The cruise line said Bahamian police and the coroner's office took custody of the deceased guest. Her name has not been publicly released.

Carnival Celebration had arrived at the pier at 8 a.m., about four hours before police were notified. Officials have not said whether the guest was leaving the ship or returning from the destination when the scooter went over the edge.

Local crime-scene personnel examined the pier, and a diver recovered the mobility scooter from the water. Carnival Glory was also visiting Celebration Key during the response, and Carnival Celebration returned to Miami on May 10 on schedule.

Linsy Egersheim, a passenger interviewed by WSVN, said guests passed the scooter on their return to the ship. "It's vacation, you don't expect bad things to happen," Egersheim said. "Getting back on the boat was really sad."

Pier operations and the private destination

At operating cruise berths, large fixed barriers along the vessel side can interfere with mooring and gangway work. Dock-edge controls commonly rely on signs and colored markings to identify caution zones or areas where guests should not go.

Celebration Key opened in July 2025 as Carnival's exclusive destination on the south side of Grand Bahama. The May 9 fatality follows two unrelated passenger deaths at the site on Aug. 15, 2025: a 79-year-old man and a 74-year-old woman drowned in separate incidents, one off the beach and one in the destination's lagoon.

Carnival's scooter rules and separate litigation

Carnival does not rent mobility scooters directly; it tells guests who require regular use of a device to bring their own or rent through preferred vendor Scootaround, and to notify the line during booking. Its rules also set battery, stateroom-fit and storage requirements, and say users must operate devices responsibly and at safe speeds.

For shore access, Carnival's accessibility guidance states: "Guests wishing to disembark the vessel on their mobility device must be able to safely navigate the angle of the gangway while the ship is docked in port." The guidance also cautions that wheelchair accessibility may not be available at every port facility or shore tour.

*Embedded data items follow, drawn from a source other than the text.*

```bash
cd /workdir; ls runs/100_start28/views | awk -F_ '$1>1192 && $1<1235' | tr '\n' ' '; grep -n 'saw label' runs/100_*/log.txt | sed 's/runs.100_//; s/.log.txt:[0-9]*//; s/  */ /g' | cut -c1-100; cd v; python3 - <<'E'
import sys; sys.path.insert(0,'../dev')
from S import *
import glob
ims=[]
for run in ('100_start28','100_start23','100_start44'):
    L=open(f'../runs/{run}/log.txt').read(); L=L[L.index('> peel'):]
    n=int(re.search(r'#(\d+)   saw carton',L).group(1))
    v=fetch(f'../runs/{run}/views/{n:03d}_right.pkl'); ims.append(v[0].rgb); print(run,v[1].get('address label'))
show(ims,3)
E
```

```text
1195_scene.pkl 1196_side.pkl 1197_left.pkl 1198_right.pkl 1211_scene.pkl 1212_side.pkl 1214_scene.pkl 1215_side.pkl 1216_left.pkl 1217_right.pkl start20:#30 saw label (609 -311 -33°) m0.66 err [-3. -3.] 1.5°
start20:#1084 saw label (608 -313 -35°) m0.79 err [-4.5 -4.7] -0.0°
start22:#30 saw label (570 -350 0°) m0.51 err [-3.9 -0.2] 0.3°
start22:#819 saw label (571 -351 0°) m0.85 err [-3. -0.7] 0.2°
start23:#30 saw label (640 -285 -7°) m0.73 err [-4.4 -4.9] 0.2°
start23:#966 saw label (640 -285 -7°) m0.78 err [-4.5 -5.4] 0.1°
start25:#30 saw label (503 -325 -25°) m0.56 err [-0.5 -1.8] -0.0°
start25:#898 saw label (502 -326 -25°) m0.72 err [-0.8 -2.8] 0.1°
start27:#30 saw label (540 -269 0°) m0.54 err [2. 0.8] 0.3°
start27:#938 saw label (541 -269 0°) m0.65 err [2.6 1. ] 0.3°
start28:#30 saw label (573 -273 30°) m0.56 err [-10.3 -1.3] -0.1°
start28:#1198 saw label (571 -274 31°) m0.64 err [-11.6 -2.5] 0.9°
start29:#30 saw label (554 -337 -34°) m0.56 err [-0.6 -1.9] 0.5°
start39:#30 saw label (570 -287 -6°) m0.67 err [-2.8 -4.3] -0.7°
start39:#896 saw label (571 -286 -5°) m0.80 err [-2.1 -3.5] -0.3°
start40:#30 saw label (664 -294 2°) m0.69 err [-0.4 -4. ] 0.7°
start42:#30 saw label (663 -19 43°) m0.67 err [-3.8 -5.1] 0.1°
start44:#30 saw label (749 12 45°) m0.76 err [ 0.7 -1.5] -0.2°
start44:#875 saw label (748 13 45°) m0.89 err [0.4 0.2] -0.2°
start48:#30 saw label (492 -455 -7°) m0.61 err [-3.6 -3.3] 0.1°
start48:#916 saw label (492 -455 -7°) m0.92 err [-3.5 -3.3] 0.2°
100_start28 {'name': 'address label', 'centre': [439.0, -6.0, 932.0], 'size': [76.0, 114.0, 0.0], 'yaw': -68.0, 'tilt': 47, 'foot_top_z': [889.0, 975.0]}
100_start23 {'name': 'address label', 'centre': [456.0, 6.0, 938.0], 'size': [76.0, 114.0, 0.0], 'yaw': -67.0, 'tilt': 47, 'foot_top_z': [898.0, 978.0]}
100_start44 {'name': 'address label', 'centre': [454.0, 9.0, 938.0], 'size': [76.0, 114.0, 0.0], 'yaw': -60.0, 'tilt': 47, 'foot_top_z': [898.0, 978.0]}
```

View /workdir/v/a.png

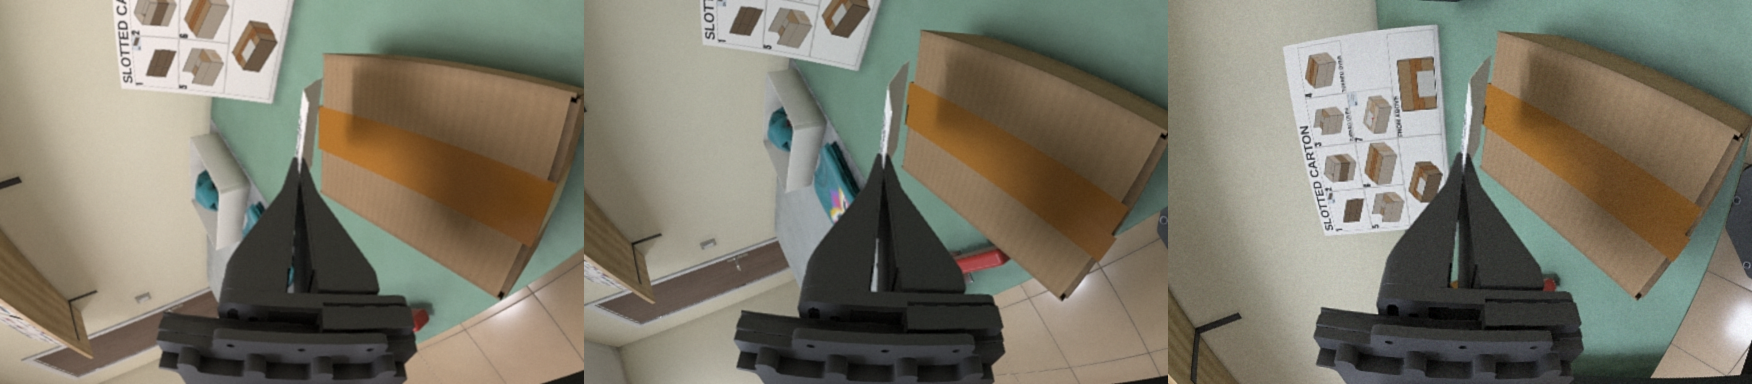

Separately, Alabama resident Etta Brock filed a negligence suit against Carnival on April 28, 2026, over a January 2025 mobility-scooter fall during Carnival Valor debarkation in New Orleans. Brock alleges that retractable belt stanchions narrowed the exit path and contributed to her scooter tipping; Carnival has not publicly commented on the lawsuit.

Police said an autopsy will determine the cause of death as investigators continue examining the circumstances around the scooter's fall from the pier.